As a third-generation semiconductor material, four-hexagonal silicon carbide (4H-SiC) finds wide application in industries. The high efficiency and performance machining of 4H-SiC ceramics have attracted researchers’ more attention. Ultra-precision diamond cutting is generally used to machine high-quality nanoscale surfaces. As a typical hard-to-cut brittle material, 4H-SiC causes significant tool wear during machining. It is necessary to study the effective process parameters and machining methods to improve the machining performance.
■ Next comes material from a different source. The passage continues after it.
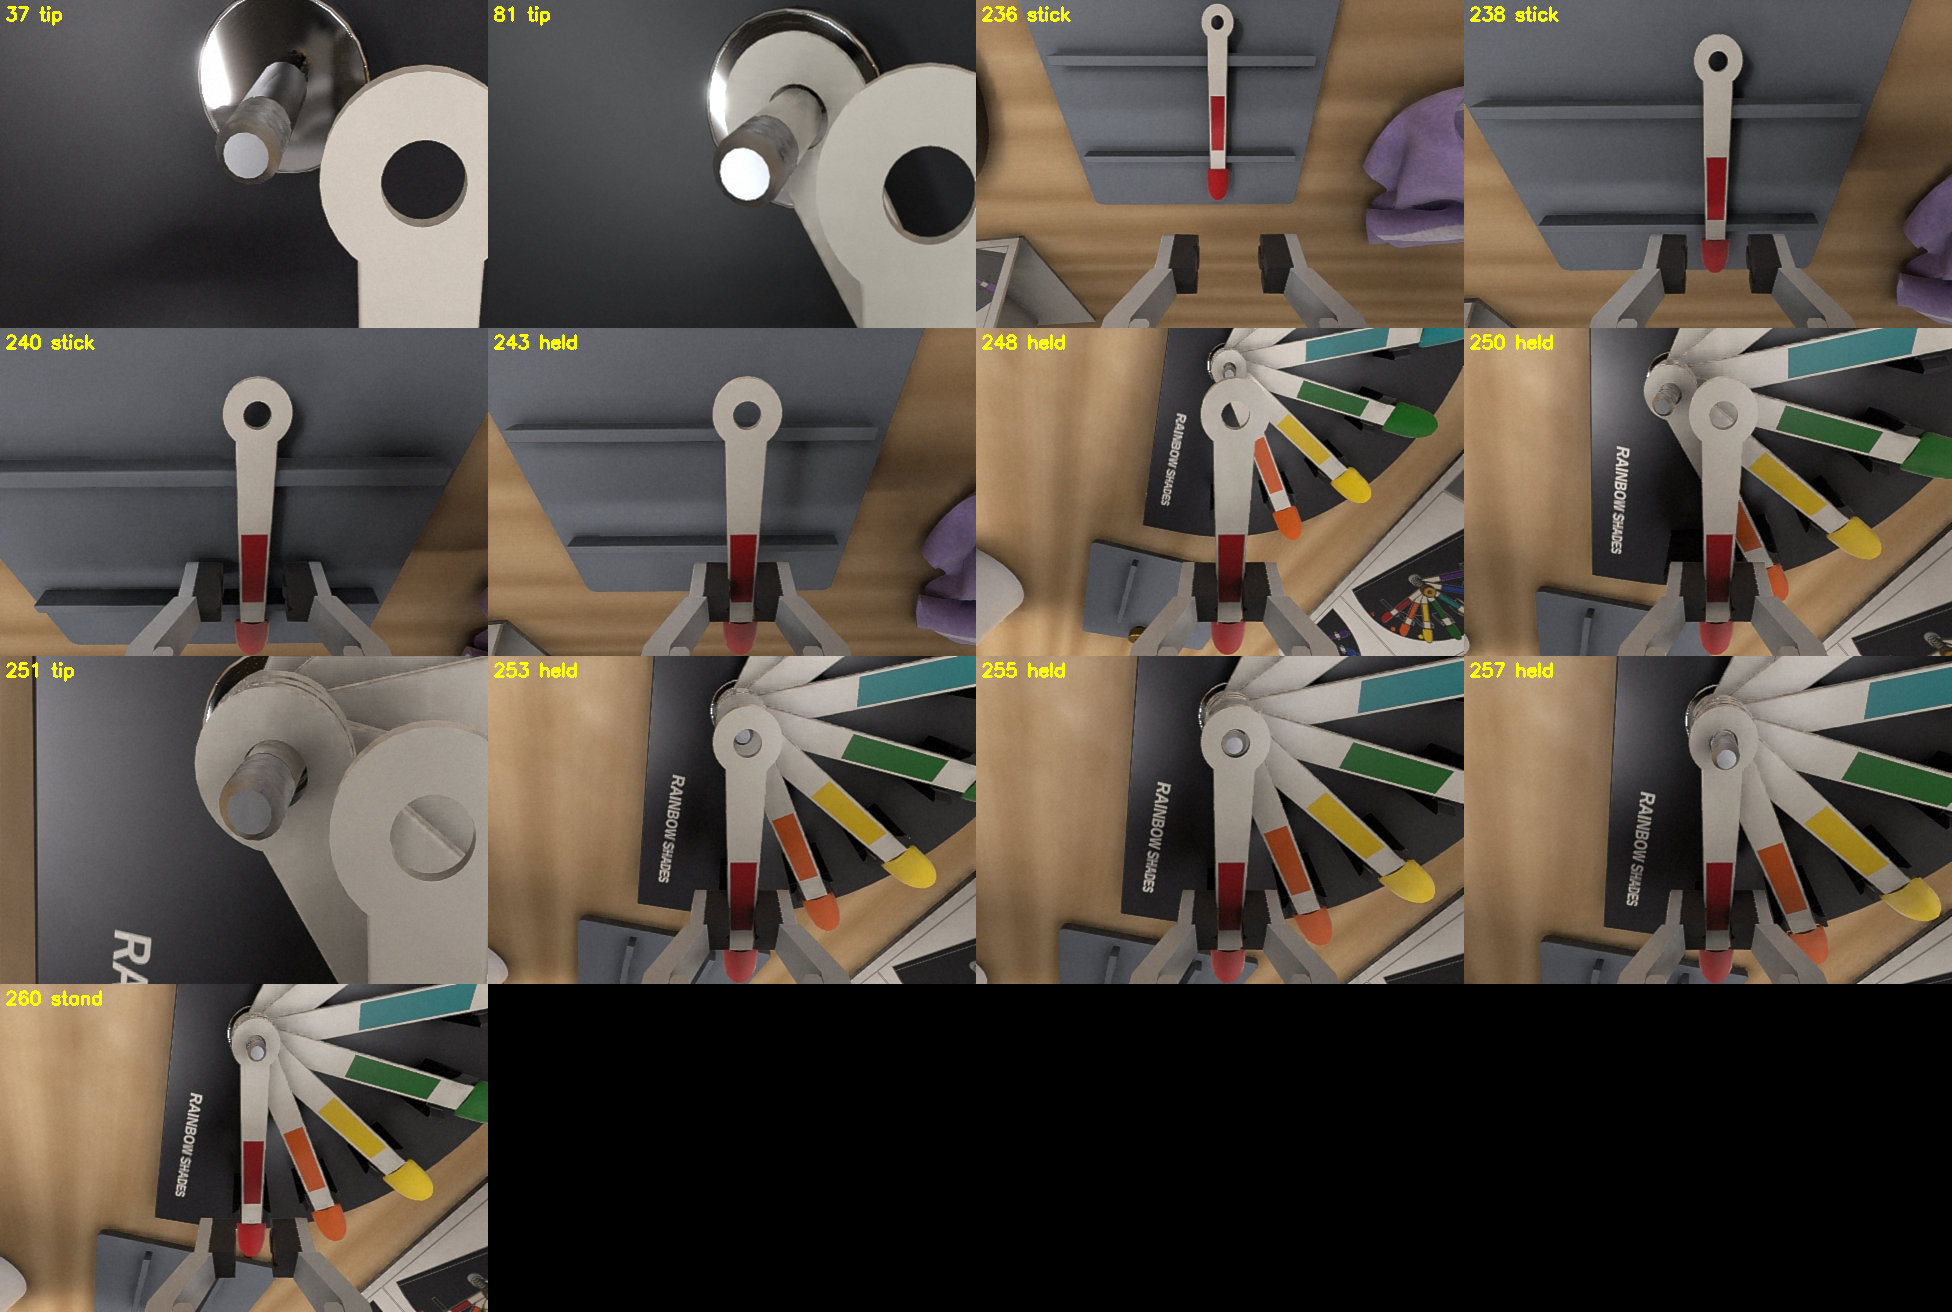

In this study, the molecular dynamic (MD) analysis was used to comparatively investigate the effect of 4H-SiC by implanted different Ga ion implantation doses. The lattice damage, hydrostatic stress, radial distribution function (RDF), and selected area electron diffraction (SAED) were analyzed in detail. The cutting effect of implanted 4H-SiC with different implantation ions was then compared with unimplanted 4H-SiC. The machining properties were characterized by removed material morphological structure, temperature, coordination number, and stress distribution. The results provided an understanding of the mechanism of ion implantation-assisted nano-cutting. Besides, the effect of ion implantation-assisted and stress-assisted combined nano-cutting 4H-SiC was also investigated. The results demonstrated that the combination of ion implantation-assisted and stress-assisted could effectively decrease the cutting force and stresses, thus improving the machining efficiency and machinability of 4H-SiC.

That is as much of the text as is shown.